Jones looked to write about his own wartime exeriences in a new way. ‘In Parenthesis’ is the remarkable result: and it remains a novel that is, remarkably, truly novel, or new. As with all experimenters in art, Jones divides critics: Paul Fussell, for example, doesn’t think much of him, while Jon Stallworthy thinks him excellent. We’ll get to study Jones in good time on ‘Move Him Into The Sun’, as we make our way through Stallworthy’s anthology– but enough here to have an introduction to the man and his art, courtesy of the Beeb. Enjoy.

The First World War From Above

The moaning in my last entry was, it seems, premature. Last night the Beeb showed a new documentary on the First World War: ‘The First World War From Above’. I haven’t had the chance to see it yet, but it’s here on iPlayer, and is narrated by Fergal Keane, who is an excellent journalist. As a documentary it should be worth watching.

That sounds a little grudging, perhaps. OK, to come straight to the point: the big idea behind the documentary (why do all documentaries need a ‘big idea’ today? Why do all cookery programs need a ‘mission’?) annoys me a little. The documentary is about showing the war as it was seen from the skies– from Zeppelins, observation balloons and aircraft.

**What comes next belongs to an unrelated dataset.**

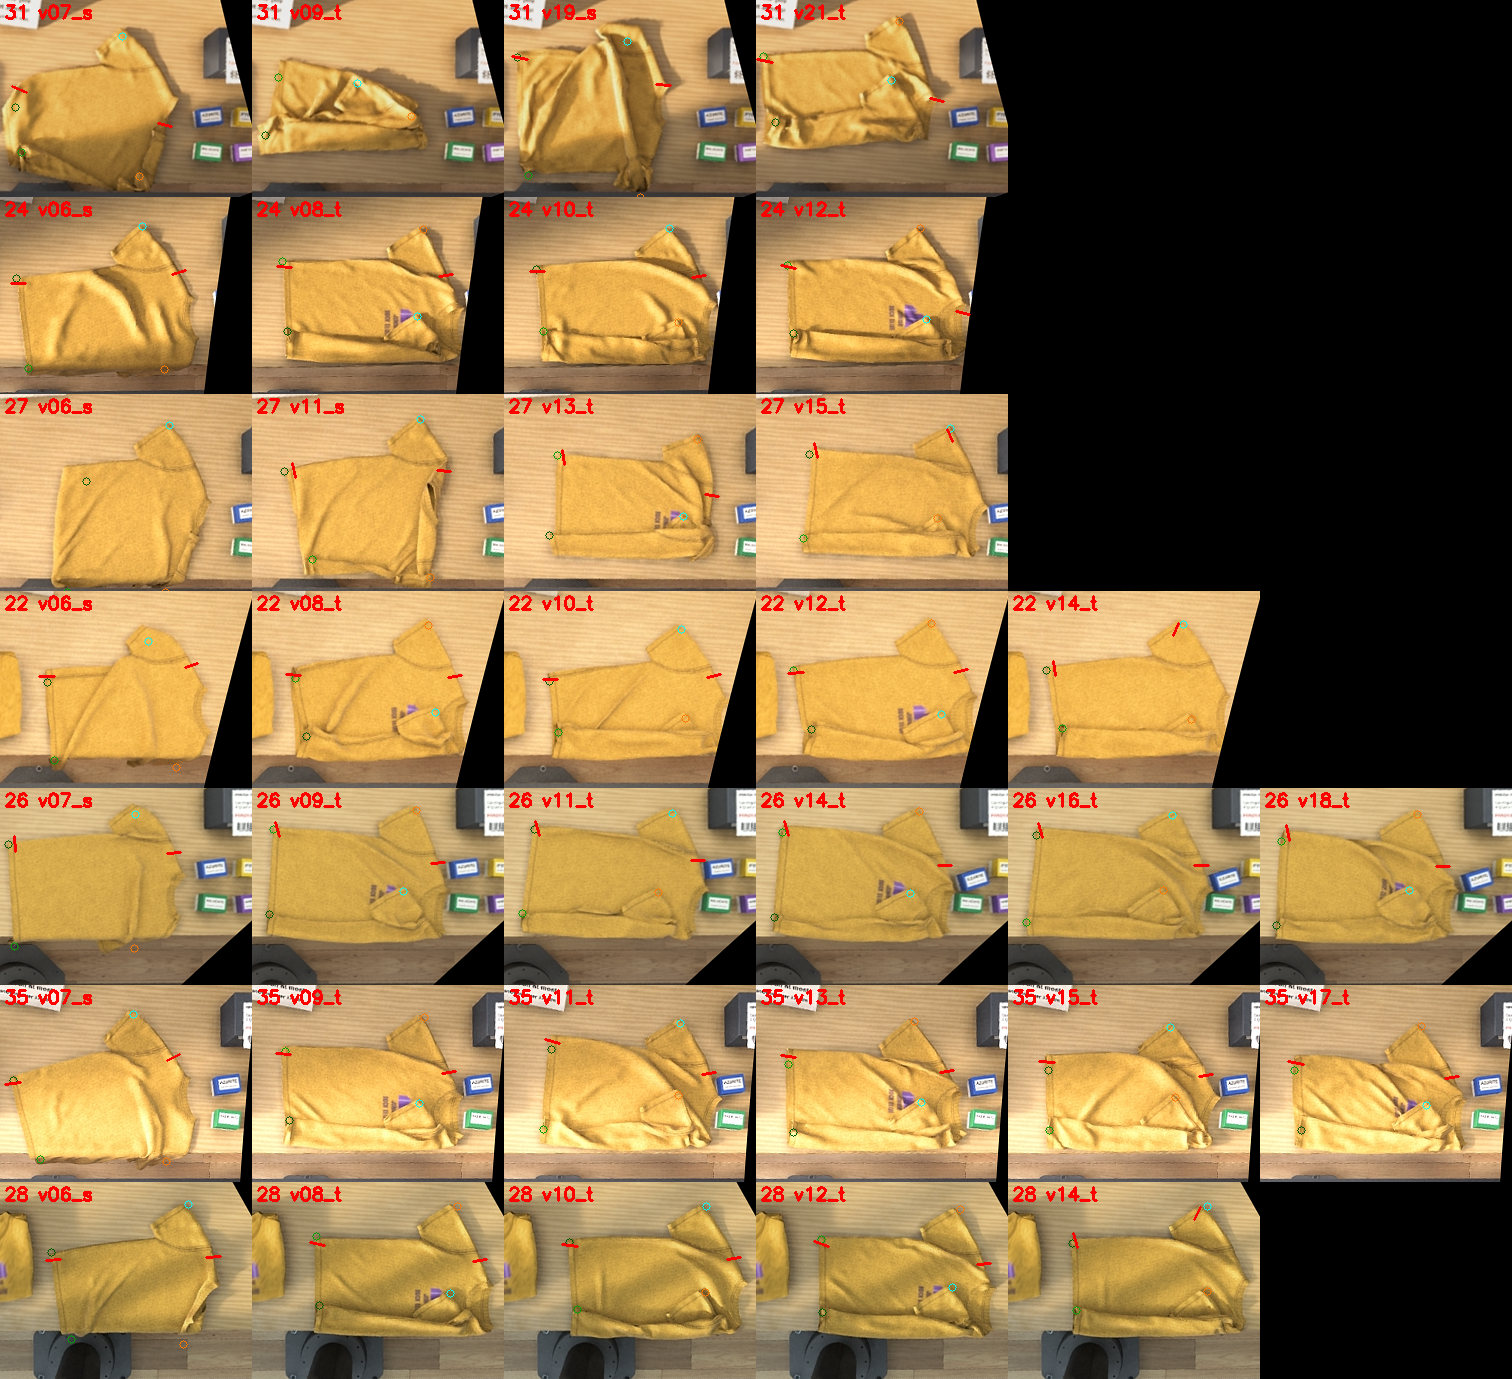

This should indeed give us some interesting pictures of World War One– looking at things literally from a different angle, after all– but however novel the perspective, I wonder if the basic idea isn’t really quite trivial.

Let’s hope ‘The First World War From Above’ turns out to be a little more informative and useful than all those ‘Second World War in Colour’ docs. I’ll write my verdict in the Comments section– perhaps I’m just being an old misery! Give your verdict there too.